Nous nous tapâmes dans la main et nous sortîmes, bien heureux d'avoir trouvé une nouvelle issue à notre vie de fugitif. Nous arrivions à passer au travers des mailles jusqu'à présent, mais vu le sort de Beny, nous savions très bien que la traque ne s'arrêterait pas là.

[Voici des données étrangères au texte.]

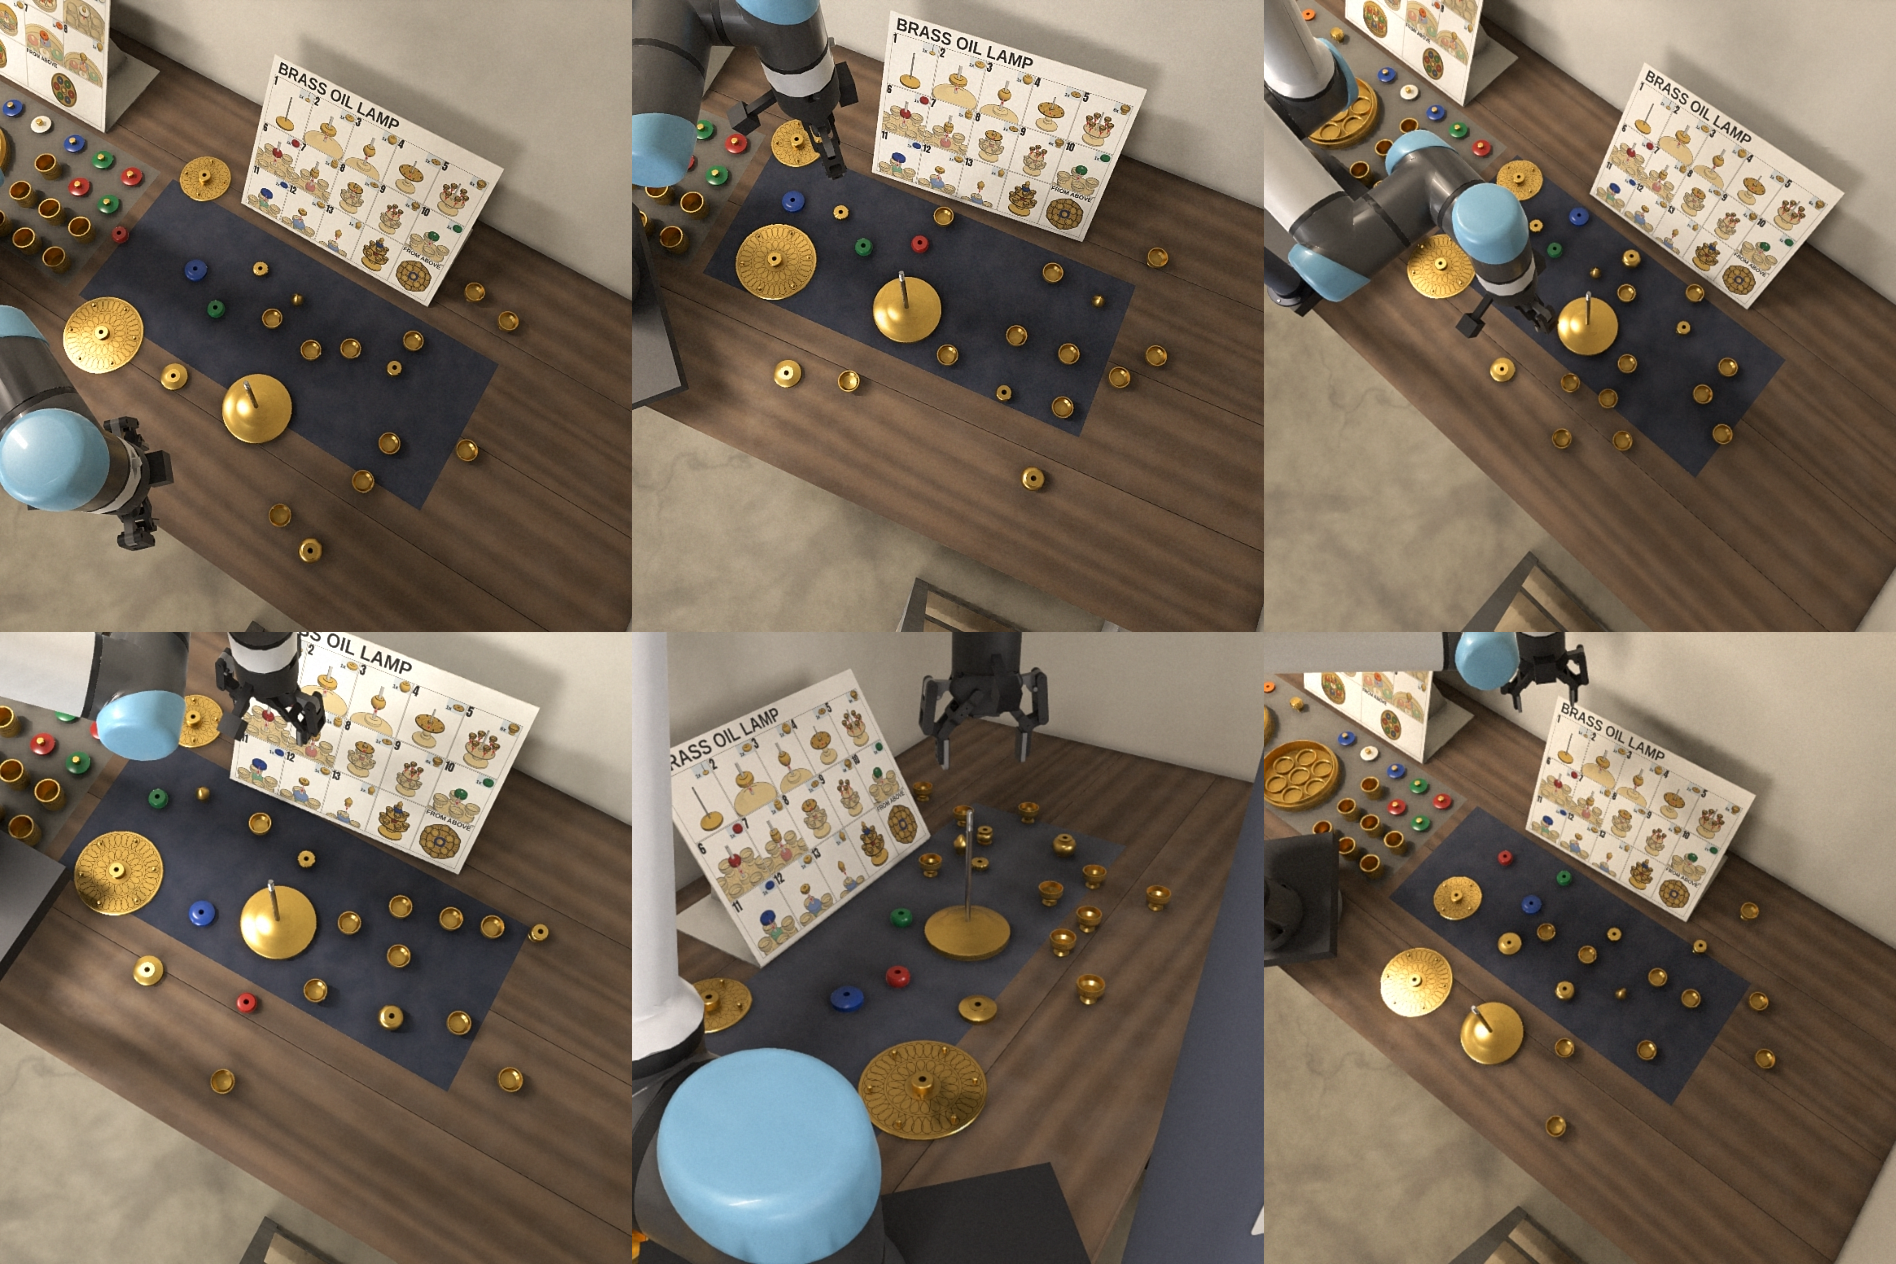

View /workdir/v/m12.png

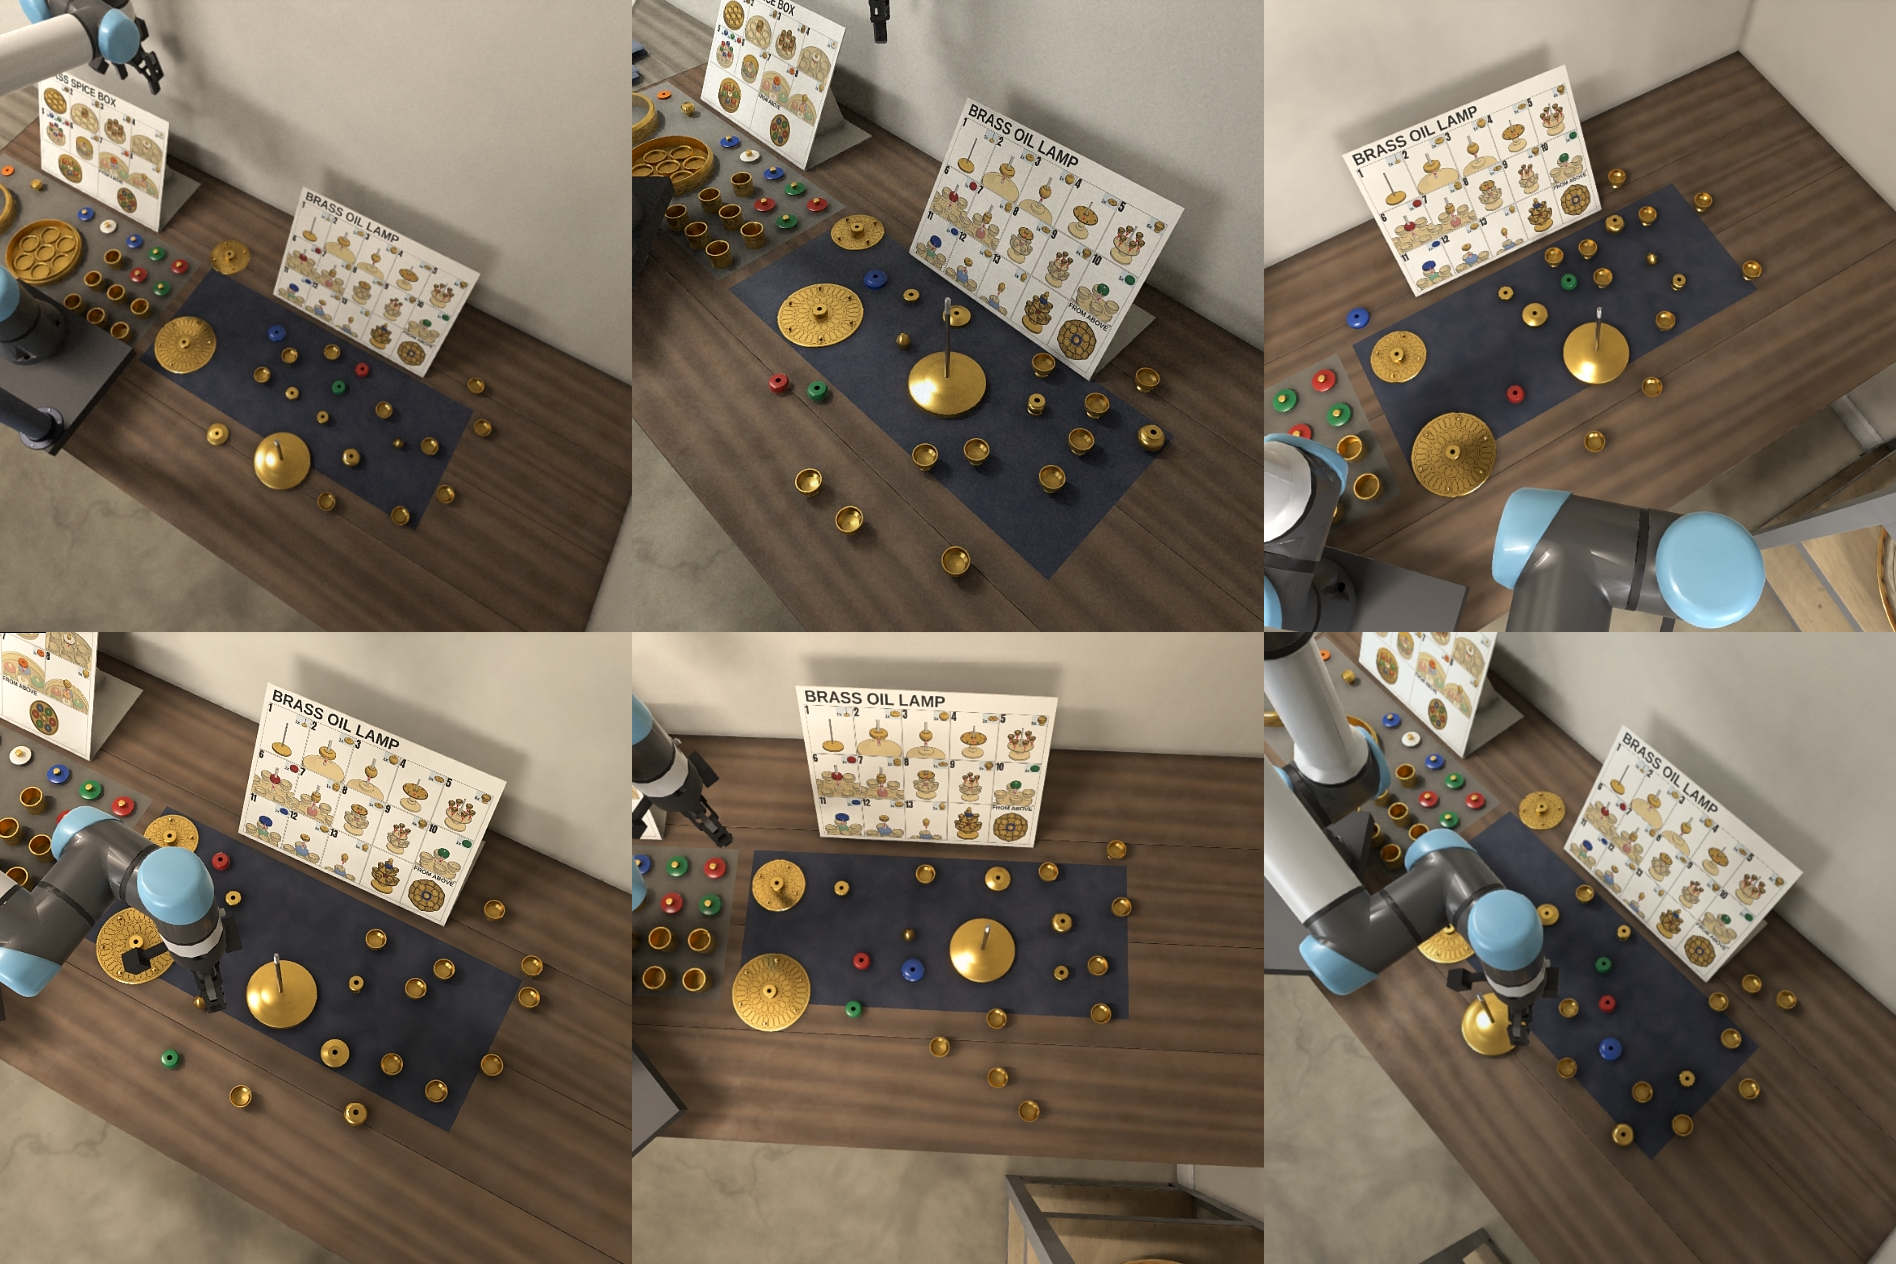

Alors que nous étions en train de recouvrir la porte de notre planque, nous vîmes Gislann qui traversait la forêt en courant et en pleurant. Elle fuyait comme si elle était poursuivie.

Nic voulut s'élancer à sa poursuite mais je le plaquais au sol. Je lui masquai la bouche avec ma main et il se débattait comme un lion en sortant des sons gutturaux.

  • Tais-toi Nic, putain ! chuchotai-je. Tu vas nous faire repérer.

Il ne cessait de geindre. Nous vîmes Lucas et Irène la rattraper. Gal les transportait. Irène banda son arc et flécha sa sœur d'un tranquillisant. Elle s'évanouit d'un bon et avec ma main tendue, je transformais la composition du sol pour qu'il devienne moelleux et que sa chute soit douce. Ils me regardèrent et me firent un signe de la tête. Je le leur rendis puis ils prirent délicatement Gislann, et la hissèrent sur le dos de Gal. Lucas monta ses bras au ciel, tapa ses poignets et nous les vîmes disparaître.

Nic se relâcha, et je sortis de sur cet homme décomposé. Il me regarda apeuré et murmura :

  • Tu as vu les écailles sur ses yeux, toi aussi ?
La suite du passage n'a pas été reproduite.